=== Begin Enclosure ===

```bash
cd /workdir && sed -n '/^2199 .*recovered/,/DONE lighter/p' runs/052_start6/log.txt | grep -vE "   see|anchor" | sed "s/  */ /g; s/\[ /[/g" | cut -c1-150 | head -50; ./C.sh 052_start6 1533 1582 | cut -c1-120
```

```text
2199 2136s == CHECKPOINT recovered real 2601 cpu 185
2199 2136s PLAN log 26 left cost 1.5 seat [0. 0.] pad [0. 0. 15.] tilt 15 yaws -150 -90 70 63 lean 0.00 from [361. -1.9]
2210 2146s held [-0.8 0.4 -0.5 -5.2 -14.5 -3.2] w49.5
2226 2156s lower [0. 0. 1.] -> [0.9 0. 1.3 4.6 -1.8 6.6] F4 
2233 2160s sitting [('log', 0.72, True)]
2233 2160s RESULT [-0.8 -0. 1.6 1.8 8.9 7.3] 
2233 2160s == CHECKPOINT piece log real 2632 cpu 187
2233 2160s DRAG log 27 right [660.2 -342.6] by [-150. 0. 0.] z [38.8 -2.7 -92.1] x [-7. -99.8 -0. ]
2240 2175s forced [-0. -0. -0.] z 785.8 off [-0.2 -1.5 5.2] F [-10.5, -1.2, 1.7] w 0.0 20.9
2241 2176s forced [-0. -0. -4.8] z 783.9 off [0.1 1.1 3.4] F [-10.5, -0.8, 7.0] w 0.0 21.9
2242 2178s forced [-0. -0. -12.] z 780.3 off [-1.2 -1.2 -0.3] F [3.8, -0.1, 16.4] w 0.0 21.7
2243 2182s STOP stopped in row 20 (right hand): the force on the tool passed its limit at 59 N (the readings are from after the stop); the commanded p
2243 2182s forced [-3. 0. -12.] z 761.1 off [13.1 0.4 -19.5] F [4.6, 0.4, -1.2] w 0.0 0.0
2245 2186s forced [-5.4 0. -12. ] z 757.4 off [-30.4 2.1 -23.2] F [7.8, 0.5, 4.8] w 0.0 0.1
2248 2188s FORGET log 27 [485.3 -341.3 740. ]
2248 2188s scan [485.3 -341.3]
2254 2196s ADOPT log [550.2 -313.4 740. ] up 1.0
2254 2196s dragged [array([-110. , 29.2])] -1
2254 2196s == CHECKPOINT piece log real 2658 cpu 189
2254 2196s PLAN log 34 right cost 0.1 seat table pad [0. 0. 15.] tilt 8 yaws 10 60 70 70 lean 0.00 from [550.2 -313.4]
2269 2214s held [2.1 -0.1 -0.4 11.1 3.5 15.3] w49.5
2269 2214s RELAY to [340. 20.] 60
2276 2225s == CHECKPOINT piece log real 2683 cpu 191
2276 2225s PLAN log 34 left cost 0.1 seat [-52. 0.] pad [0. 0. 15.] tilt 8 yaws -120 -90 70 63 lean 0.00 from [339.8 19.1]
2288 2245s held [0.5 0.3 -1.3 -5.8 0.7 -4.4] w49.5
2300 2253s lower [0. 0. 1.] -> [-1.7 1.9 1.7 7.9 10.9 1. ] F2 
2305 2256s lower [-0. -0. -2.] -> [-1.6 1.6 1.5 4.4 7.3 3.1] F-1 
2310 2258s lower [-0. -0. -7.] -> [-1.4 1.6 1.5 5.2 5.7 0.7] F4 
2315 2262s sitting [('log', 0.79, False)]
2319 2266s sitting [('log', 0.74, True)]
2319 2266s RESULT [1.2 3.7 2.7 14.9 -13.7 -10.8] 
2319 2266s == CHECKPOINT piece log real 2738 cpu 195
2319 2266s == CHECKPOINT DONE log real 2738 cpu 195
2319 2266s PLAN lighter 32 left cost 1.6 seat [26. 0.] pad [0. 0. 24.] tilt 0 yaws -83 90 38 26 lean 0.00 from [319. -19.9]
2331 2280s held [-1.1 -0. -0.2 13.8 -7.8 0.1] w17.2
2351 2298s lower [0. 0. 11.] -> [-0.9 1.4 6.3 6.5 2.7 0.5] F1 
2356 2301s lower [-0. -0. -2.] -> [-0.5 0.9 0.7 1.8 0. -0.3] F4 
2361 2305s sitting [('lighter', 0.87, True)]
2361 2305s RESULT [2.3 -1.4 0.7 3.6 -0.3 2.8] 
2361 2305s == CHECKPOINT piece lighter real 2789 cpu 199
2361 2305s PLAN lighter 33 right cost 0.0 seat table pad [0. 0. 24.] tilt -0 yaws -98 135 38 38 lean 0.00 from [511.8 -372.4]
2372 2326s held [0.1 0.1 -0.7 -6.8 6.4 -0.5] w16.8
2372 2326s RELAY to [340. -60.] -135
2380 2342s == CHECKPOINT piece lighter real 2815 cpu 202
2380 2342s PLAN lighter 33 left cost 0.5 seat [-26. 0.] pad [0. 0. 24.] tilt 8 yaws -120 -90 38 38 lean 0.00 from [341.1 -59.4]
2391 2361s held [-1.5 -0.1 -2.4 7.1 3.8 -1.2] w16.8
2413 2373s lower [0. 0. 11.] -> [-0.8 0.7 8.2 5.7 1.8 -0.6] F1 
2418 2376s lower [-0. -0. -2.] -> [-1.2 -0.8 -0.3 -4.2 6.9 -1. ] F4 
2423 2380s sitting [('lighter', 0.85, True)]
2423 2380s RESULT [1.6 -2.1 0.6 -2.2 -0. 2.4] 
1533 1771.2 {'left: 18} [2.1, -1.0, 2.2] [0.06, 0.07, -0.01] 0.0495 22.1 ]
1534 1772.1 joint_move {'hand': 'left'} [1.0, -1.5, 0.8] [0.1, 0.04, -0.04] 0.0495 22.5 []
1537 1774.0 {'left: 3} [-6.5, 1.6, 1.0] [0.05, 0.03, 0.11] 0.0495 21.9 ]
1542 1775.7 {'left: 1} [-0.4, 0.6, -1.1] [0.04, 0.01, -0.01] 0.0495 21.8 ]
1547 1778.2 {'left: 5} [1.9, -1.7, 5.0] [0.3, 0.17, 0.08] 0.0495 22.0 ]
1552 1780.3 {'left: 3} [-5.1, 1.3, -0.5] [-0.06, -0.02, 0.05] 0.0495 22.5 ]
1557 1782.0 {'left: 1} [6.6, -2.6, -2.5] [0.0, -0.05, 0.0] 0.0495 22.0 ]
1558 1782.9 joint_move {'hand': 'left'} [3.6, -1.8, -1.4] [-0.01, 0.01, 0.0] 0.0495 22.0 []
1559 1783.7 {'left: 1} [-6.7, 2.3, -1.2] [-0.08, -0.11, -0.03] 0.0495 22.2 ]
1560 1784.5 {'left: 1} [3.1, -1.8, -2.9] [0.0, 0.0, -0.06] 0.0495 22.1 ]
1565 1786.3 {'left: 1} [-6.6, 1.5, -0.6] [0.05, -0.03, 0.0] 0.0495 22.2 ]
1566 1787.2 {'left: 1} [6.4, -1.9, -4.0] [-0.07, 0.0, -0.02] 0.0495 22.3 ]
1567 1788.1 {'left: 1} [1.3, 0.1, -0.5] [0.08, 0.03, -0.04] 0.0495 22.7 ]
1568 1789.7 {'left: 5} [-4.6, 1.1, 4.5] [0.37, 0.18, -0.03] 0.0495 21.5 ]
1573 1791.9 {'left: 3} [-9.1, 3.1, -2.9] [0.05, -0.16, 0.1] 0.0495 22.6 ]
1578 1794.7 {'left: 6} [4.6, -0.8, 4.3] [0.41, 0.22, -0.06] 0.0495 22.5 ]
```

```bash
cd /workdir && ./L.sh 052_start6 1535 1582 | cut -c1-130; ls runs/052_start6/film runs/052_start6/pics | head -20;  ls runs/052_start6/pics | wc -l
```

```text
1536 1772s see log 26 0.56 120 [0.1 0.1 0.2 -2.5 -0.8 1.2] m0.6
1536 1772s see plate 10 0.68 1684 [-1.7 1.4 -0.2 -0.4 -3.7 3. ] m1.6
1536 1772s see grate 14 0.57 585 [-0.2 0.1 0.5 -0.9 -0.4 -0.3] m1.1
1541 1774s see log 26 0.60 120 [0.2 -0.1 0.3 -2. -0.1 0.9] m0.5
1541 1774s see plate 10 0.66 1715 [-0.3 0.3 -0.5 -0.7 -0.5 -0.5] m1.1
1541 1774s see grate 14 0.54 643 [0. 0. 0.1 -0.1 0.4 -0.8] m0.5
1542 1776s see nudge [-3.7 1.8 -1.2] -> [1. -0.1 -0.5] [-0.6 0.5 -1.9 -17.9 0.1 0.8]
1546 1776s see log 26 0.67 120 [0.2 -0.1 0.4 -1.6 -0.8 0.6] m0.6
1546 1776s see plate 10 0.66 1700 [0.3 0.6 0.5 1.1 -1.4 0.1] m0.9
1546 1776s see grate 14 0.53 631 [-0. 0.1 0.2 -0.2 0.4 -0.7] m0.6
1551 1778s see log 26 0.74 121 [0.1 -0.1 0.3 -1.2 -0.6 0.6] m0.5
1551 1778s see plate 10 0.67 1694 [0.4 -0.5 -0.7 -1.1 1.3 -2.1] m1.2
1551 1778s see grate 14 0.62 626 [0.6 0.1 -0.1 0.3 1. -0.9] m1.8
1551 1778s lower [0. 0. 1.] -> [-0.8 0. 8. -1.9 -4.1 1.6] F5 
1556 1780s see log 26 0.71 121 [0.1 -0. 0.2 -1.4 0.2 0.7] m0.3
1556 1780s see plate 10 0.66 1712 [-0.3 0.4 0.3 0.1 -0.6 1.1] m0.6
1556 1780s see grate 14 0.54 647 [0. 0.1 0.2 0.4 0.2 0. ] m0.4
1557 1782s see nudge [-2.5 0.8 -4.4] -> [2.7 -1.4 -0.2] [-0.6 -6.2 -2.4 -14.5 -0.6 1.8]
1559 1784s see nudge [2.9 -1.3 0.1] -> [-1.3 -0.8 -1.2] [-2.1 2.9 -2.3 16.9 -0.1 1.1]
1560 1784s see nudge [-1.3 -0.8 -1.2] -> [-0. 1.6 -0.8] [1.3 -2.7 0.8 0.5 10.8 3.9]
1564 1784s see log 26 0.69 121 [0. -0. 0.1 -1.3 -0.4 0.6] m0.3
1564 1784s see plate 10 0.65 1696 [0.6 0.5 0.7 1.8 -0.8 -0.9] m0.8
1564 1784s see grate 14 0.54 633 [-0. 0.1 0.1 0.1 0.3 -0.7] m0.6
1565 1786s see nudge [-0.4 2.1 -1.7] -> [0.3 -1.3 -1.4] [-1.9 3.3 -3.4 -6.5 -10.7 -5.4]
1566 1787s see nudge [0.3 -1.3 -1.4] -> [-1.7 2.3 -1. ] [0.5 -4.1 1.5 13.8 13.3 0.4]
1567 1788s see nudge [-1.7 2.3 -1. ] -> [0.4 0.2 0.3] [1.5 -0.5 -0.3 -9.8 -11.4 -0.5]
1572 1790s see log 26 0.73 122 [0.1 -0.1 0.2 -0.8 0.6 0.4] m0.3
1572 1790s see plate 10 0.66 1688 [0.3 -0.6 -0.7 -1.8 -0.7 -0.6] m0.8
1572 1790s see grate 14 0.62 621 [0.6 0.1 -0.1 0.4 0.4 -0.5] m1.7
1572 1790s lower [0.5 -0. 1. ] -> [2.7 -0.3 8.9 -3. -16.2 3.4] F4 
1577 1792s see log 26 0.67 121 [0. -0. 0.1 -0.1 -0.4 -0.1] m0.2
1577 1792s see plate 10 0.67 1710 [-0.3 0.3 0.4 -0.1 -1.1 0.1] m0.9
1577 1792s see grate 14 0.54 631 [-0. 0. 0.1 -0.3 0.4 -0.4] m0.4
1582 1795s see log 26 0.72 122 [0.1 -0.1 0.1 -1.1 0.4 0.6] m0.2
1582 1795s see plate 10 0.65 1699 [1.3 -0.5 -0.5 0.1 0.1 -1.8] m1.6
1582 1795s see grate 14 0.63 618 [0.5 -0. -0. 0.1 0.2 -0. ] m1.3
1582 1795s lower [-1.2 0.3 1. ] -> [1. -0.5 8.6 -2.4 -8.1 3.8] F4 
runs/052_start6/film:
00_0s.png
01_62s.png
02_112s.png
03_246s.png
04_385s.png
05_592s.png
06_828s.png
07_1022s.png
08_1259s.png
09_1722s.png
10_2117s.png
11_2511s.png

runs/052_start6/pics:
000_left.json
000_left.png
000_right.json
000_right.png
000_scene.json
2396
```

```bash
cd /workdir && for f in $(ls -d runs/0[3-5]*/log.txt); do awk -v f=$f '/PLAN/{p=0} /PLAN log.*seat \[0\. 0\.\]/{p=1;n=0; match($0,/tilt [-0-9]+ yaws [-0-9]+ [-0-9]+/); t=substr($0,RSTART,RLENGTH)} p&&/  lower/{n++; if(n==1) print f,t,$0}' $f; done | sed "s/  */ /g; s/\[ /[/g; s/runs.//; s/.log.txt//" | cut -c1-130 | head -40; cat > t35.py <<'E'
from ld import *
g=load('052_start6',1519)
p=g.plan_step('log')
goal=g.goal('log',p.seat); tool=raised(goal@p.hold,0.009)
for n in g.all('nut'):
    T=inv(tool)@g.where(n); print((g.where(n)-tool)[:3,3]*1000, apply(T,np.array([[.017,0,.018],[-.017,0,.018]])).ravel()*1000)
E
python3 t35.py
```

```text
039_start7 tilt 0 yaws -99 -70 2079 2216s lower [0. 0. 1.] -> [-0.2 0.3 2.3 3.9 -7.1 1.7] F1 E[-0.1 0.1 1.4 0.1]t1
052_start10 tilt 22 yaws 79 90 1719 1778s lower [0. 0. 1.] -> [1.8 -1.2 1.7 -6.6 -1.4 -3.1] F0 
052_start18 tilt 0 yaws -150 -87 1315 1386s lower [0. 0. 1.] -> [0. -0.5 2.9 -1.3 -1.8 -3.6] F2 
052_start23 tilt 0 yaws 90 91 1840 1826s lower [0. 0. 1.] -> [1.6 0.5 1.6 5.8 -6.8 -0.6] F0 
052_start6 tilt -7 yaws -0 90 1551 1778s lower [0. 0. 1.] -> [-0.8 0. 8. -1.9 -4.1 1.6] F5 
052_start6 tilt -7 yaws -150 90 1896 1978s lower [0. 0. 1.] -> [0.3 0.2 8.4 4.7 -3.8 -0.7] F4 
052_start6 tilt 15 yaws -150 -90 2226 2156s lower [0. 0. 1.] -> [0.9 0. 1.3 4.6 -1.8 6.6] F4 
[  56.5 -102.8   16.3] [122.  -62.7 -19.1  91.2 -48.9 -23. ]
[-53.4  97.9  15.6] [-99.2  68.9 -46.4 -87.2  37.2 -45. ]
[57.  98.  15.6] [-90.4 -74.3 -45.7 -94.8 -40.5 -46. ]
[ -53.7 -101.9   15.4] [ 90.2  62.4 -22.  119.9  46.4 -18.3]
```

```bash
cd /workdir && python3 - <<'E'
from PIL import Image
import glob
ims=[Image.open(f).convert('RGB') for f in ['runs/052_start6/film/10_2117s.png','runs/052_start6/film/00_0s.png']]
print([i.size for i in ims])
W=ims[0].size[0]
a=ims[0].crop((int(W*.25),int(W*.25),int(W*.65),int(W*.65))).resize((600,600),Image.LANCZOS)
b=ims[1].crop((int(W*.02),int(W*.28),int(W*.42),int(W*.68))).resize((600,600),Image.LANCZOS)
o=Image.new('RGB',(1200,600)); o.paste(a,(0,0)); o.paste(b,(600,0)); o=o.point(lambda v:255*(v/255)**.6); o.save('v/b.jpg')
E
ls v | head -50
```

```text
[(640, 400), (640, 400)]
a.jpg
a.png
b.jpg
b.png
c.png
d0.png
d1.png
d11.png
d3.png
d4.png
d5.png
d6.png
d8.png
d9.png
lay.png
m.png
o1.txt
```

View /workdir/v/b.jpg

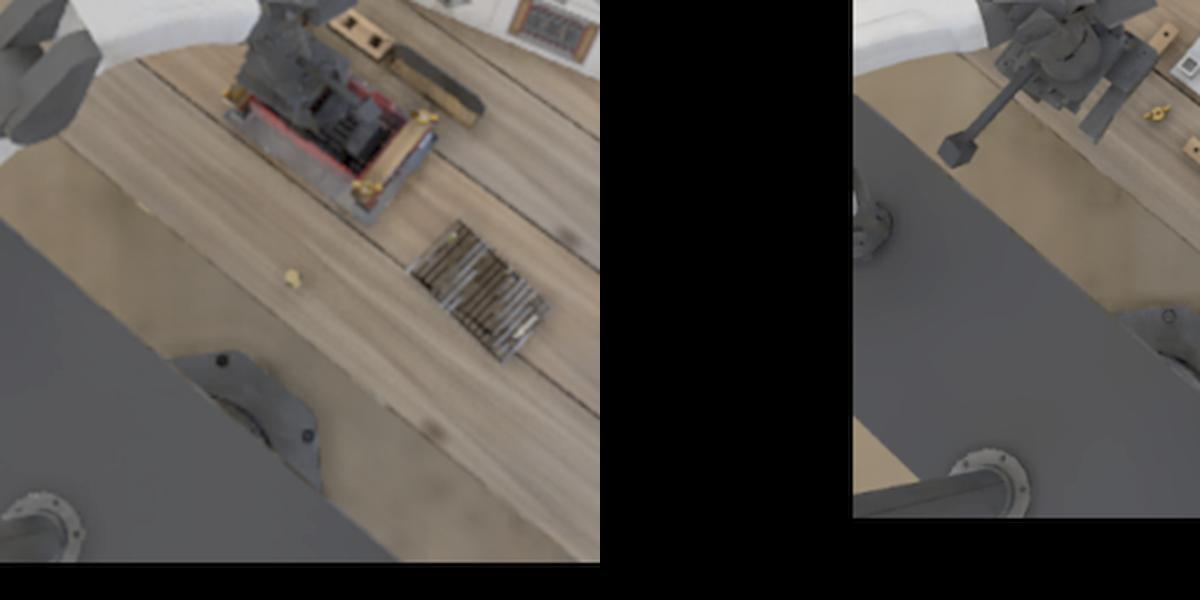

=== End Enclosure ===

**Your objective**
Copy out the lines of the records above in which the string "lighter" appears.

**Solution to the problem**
cd /workdir && sed -n '/^2199 .*recovered/,/DONE lighter/p' runs/052_start6/log.txt | grep -vE "   see|anchor" | sed "s/  */ /g; s/\[ /[/g" | cut -c1-150 | head -50; ./C.sh 052_start6 1533 1582 | cut -c1-120
2319 2266s PLAN lighter 32 left cost 1.6 seat [26. 0.] pad [0. 0. 24.] tilt 0 yaws -83 90 38 26 lean 0.00 from [319. -19.9]
2361 2305s sitting [('lighter', 0.87, True)]
2361 2305s == CHECKPOINT piece lighter real 2789 cpu 199
2361 2305s PLAN lighter 33 right cost 0.0 seat table pad [0. 0. 24.] tilt -0 yaws -98 135 38 38 lean 0.00 from [511.8 -372.4]
2380 2342s == CHECKPOINT piece lighter real 2815 cpu 202
2380 2342s PLAN lighter 33 left cost 0.5 seat [-26. 0.] pad [0. 0. 24.] tilt 8 yaws -120 -90 38 38 lean 0.00 from [341.1 -59.4]
2423 2380s sitting [('lighter', 0.85, True)]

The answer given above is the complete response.